Although car commercials tend to dominate advertising for TV shows targeting a male audience and vehicles are often associated with other aspects of male culture, the study results, published in the journal Vision Research, even surprised the psychologist authors.
"Our
motivation was to assess the role that expertise plays in object
recognition with a new test that includes many different categories, so
we weren’t looking for this result," Vanderbilt University professor of psychology Isabel Gauthier was quoted as saying in a press release.
"These results aren't definitive, but they are
consistent with the following story," she continued. "Everyone is born
with a general ability to recognize objects and the capability to get
really good at it. Nearly everyone becomes expert at recognizing faces,
because of their importance for social interactions. Most people also
develop expertise for recognizing other types of objects due to their
jobs, hobbies or interests. Our culture influences which categories we
become interested in, which explains the differences between men and
women."
Are women and men are still somehow genetically hardwired to visually process various things differently? Thousands of years of making tools or gathering veggies might have left their mark in our DNA.
"This isn't the first time that sex
differences have been found in perceptual tasks," Gauthier said. "For example, previous
studies have shown that men have an advantage in mental rotation tasks.
In fact, a recent study looking only at car recognition found that men
were better than women but attributed this to the male advantage in
mental rotation. Our finding that women are better than men at
recognizing objects in other categories suggests that this explanation
is incorrect."
For the study, she and her team had 223 subjects — 102 male and 121
female — familiarize themselves with eight
categories of visually similar objects: leaves, owls, butterflies,
wading birds, mushrooms, cars, planes and motorcycles. The participants were then shown three images representing each of these categories, and were then asked to choose the one that they'd seen before.

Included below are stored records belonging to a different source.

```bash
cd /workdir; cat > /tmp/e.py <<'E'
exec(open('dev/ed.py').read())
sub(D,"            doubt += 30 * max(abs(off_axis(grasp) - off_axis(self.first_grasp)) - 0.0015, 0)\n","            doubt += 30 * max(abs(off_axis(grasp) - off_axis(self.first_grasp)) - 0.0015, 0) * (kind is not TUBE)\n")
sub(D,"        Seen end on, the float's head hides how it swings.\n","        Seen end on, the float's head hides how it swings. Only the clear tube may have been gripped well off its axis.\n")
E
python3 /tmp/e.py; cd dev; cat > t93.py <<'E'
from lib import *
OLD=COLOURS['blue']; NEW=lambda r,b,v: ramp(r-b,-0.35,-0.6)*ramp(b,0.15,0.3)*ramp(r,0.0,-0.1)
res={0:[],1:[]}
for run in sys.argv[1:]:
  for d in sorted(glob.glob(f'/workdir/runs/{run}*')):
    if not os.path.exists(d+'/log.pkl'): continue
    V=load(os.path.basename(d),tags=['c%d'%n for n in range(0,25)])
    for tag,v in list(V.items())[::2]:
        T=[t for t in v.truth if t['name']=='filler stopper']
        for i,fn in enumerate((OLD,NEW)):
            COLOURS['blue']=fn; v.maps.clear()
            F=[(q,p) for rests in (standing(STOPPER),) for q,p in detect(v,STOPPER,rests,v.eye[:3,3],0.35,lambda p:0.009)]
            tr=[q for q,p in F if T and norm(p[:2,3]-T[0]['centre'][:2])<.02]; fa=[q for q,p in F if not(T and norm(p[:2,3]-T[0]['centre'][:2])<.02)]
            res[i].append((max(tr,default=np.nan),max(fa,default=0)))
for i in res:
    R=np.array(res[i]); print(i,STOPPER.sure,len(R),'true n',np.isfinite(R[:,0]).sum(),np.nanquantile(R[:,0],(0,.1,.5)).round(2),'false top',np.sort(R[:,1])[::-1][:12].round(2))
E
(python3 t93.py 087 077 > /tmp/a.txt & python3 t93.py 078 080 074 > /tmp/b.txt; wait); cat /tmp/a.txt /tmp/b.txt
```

Women aced the test when they were shown living things, but bombed on cars, planes and motorcycles. Men were just the opposite. They tended to quickly recognize cars, planes and motorcycles, but more often forgot the other images.
You probably know a car-obsessed women or a bird fanatic man. Perhaps you even fall into one of these groups yourself. If John James Audubon were still around and had lived to see the car age, I wonder how he would have done on the test…
(Image Credit: Julie Turner, Vanderbilt University)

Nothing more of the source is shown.